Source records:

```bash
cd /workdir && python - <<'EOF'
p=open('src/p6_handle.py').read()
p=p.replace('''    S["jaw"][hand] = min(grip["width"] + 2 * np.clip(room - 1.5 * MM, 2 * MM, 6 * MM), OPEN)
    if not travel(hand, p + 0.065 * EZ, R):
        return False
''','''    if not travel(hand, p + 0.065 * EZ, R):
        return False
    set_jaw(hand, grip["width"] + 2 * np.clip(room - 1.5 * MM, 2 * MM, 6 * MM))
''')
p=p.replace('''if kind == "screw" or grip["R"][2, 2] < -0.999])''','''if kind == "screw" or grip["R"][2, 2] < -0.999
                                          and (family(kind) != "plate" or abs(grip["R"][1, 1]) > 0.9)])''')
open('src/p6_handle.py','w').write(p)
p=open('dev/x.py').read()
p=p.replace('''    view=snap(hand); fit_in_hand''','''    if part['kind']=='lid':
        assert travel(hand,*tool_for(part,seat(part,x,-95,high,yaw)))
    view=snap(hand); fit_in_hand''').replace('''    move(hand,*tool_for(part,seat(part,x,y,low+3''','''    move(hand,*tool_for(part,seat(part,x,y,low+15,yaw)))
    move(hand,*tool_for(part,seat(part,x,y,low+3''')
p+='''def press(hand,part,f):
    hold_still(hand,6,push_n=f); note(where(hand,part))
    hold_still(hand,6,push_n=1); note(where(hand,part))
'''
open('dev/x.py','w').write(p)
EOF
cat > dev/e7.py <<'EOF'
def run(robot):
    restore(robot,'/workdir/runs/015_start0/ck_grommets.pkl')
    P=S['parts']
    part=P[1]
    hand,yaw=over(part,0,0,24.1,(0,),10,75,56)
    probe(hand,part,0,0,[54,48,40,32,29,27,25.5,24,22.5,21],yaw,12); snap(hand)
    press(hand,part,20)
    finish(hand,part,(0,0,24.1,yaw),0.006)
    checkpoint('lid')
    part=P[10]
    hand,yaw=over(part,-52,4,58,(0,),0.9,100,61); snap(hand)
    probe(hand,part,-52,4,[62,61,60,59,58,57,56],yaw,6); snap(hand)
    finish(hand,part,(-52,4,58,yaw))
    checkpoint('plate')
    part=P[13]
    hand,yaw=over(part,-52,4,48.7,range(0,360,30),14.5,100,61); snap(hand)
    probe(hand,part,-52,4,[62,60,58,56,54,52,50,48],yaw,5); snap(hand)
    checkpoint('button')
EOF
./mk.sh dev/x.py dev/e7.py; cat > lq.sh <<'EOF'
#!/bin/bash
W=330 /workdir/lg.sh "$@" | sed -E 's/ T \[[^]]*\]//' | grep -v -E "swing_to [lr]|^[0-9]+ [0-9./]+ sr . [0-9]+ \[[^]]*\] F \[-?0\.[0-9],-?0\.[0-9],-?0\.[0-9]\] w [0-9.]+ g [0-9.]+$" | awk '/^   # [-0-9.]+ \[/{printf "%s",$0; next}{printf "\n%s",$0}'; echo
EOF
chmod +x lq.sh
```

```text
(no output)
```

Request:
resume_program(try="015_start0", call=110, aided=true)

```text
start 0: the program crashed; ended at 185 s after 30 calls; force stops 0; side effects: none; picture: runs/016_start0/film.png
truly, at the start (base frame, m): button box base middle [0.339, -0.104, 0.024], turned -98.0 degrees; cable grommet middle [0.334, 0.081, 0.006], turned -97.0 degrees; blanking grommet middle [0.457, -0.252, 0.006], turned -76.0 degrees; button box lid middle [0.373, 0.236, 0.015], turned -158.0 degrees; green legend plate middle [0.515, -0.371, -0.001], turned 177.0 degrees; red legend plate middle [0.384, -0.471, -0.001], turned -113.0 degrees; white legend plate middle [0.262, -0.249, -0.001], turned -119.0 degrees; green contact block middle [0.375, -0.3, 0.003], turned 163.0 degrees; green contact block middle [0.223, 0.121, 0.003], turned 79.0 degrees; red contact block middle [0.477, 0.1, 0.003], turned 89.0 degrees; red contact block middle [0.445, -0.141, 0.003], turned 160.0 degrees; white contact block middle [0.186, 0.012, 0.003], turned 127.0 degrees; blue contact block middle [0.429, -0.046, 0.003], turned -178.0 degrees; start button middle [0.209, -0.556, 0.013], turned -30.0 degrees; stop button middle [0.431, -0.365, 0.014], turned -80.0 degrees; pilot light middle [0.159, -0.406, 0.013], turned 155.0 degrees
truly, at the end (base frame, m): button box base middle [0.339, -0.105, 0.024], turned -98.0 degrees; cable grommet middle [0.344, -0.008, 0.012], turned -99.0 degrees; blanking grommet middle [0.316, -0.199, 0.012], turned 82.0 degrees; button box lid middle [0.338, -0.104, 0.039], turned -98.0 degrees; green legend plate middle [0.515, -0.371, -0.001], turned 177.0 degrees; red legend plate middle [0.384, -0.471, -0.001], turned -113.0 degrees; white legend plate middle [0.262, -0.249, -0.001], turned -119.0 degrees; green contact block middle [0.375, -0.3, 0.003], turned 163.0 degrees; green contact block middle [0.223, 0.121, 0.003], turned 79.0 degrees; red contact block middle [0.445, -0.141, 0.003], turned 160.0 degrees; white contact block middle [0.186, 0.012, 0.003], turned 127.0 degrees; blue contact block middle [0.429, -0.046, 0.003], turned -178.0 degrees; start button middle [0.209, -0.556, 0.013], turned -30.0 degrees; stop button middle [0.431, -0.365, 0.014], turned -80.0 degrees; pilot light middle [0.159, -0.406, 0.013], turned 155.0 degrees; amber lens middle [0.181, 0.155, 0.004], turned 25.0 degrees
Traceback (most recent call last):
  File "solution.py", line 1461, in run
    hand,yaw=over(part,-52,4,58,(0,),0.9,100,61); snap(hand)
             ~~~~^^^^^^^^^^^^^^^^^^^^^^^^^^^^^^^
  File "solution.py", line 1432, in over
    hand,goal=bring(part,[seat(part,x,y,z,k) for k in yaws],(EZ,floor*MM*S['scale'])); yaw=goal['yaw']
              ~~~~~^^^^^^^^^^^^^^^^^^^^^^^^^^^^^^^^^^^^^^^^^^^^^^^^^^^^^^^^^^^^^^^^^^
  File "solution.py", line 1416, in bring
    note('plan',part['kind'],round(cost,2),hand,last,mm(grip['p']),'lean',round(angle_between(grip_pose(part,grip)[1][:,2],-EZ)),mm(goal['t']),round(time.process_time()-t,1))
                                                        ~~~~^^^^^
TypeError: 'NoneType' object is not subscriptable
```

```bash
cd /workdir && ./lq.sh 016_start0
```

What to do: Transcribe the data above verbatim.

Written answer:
```bash
cd /workdir && python - <<'EOF'
p=open('src/p6_handle.py').read()
p=p.replace('''    S["jaw"][hand] = min(grip["width"] + 2 * np.clip(room - 1.5 * MM, 2 * MM, 6 * MM), OPEN)
    if not travel(hand, p + 0.065 * EZ, R):
        return False
''','''    if not travel(hand, p + 0.065 * EZ, R):
        return False
    set_jaw(hand, grip["width"] + 2 * np.clip(room - 1.5 * MM, 2 * MM, 6 * MM))
''')
p=p.replace('''if kind == "screw" or grip["R"][2, 2] < -0.999])''','''if kind == "screw" or grip["R"][2, 2] < -0.999
                                          and (family(kind) != "plate" or abs(grip["R"][1, 1]) > 0.9)])''')
open('src/p6_handle.py','w').write(p)
p=open('dev/x.py').read()
p=p.replace('''    view=snap(hand); fit_in_hand''','''    if part['kind']=='lid':
        assert travel(hand,*tool_for(part,seat(part,x,-95,high,yaw)))
    view=snap(hand); fit_in_hand''').replace('''    move(hand,*tool_for(part,seat(part,x,y,low+3''','''    move(hand,*tool_for(part,seat(part,x,y,low+15,yaw)))
    move(hand,*tool_for(part,seat(part,x,y,low+3''')
p+='''def press(hand,part,f):
    hold_still(hand,6,push_n=f); note(where(hand,part))
    hold_still(hand,6,push_n=1); note(where(hand,part))
'''
open('dev/x.py','w').write(p)
EOF
cat > dev/e7.py <<'EOF'
def run(robot):
    restore(robot,'/workdir/runs/015_start0/ck_grommets.pkl')
    P=S['parts']
    part=P[1]
    hand,yaw=over(part,0,0,24.1,(0,),10,75,56)
    probe(hand,part,0,0,[54,48,40,32,29,27,25.5,24,22.5,21],yaw,12); snap(hand)
    press(hand,part,20)
    finish(hand,part,(0,0,24.1,yaw),0.006)
    checkpoint('lid')
    part=P[10]
    hand,yaw=over(part,-52,4,58,(0,),0.9,100,61); snap(hand)
    probe(hand,part,-52,4,[62,61,60,59,58,57,56],yaw,6); snap(hand)
    finish(hand,part,(-52,4,58,yaw))
    checkpoint('plate')
    part=P[13]
    hand,yaw=over(part,-52,4,48.7,range(0,360,30),14.5,100,61); snap(hand)
    probe(hand,part,-52,4,[62,60,58,56,54,52,50,48],yaw,5); snap(hand)
    checkpoint('button')
EOF
./mk.sh dev/x.py dev/e7.py; cat > lq.sh <<'EOF'
#!/bin/bash
W=330 /workdir/lg.sh "$@" | sed -E 's/ T \[[^]]*\]//' | grep -v -E "swing_to [lr]|^[0-9]+ [0-9./]+ sr . [0-9]+ \[[^]]*\] F \[-?0\.[0-9],-?0\.[0-9],-?0\.[0-9]\] w [0-9.]+ g [0-9.]+$" | awk '/^   # [-0-9.]+ \[/{printf "%s",$0; next}{printf "\n%s",$0}'; echo
EOF
chmod +x lq.sh
```

```text
(no output)
```

Request:
resume_program(try="015_start0", call=110, aided=true)

```text
start 0: the program crashed; ended at 185 s after 30 calls; force stops 0; side effects: none; picture: runs/016_start0/film.png
truly, at the start (base frame, m): button box base middle [0.339, -0.104, 0.024], turned -98.0 degrees; cable grommet middle [0.334, 0.081, 0.006], turned -97.0 degrees; blanking grommet middle [0.457, -0.252, 0.006], turned -76.0 degrees; button box lid middle [0.373, 0.236, 0.015], turned -158.0 degrees; green legend plate middle [0.515, -0.371, -0.001], turned 177.0 degrees; red legend plate middle [0.384, -0.471, -0.001], turned -113.0 degrees; white legend plate middle [0.262, -0.249, -0.001], turned -119.0 degrees; green contact block middle [0.375, -0.3, 0.003], turned 163.0 degrees; green contact block middle [0.223, 0.121, 0.003], turned 79.0 degrees; red contact block middle [0.477, 0.1, 0.003], turned 89.0 degrees; red contact block middle [0.445, -0.141, 0.003], turned 160.0 degrees; white contact block middle [0.186, 0.012, 0.003], turned 127.0 degrees; blue contact block middle [0.429, -0.046, 0.003], turned -178.0 degrees; start button middle [0.209, -0.556, 0.013], turned -30.0 degrees; stop button middle [0.431, -0.365, 0.014], turned -80.0 degrees; pilot light middle [0.159, -0.406, 0.013], turned 155.0 degrees
truly, at the end (base frame, m): button box base middle [0.339, -0.105, 0.024], turned -98.0 degrees; cable grommet middle [0.344, -0.008, 0.012], turned -99.0 degrees; blanking grommet middle [0.316, -0.199, 0.012], turned 82.0 degrees; button box lid middle [0.338, -0.104, 0.039], turned -98.0 degrees; green legend plate middle [0.515, -0.371, -0.001], turned 177.0 degrees; red legend plate middle [0.384, -0.471, -0.001], turned -113.0 degrees; white legend plate middle [0.262, -0.249, -0.001], turned -119.0 degrees; green contact block middle [0.375, -0.3, 0.003], turned 163.0 degrees; green contact block middle [0.223, 0.121, 0.003], turned 79.0 degrees; red contact block middle [0.445, -0.141, 0.003], turned 160.0 degrees; white contact block middle [0.186, 0.012, 0.003], turned 127.0 degrees; blue contact block middle [0.429, -0.046, 0.003], turned -178.0 degrees; start button middle [0.209, -0.556, 0.013], turned -30.0 degrees; stop button middle [0.431, -0.365, 0.014], turned -80.0 degrees; pilot light middle [0.159, -0.406, 0.013], turned 155.0 degrees; amber lens middle [0.181, 0.155, 0.004], turned 25.0 degrees
Traceback (most recent call last):
  File "solution.py", line 1461, in run
    hand,yaw=over(part,-52,4,58,(0,),0.9,100,61); snap(hand)
             ~~~~^^^^^^^^^^^^^^^^^^^^^^^^^^^^^^^
  File "solution.py", line 1432, in over
    hand,goal=bring(part,[seat(part,x,y,z,k) for k in yaws],(EZ,floor*MM*S['scale'])); yaw=goal['yaw']
              ~~~~~^^^^^^^^^^^^^^^^^^^^^^^^^^^^^^^^^^^^^^^^^^^^^^^^^^^^^^^^^^^^^^^^^^
  File "solution.py", line 1416, in bring
    note('plan',part['kind'],round(cost,2),hand,last,mm(grip['p']),'lean',round(angle_between(grip_pose(part,grip)[1][:,2],-EZ)),mm(goal['t']),round(time.process_time()-t,1))
                                                        ~~~~^^^^^
TypeError: 'NoneType' object is not subscriptable
```

```bash
cd /workdir && ./lq.sh 016_start0
```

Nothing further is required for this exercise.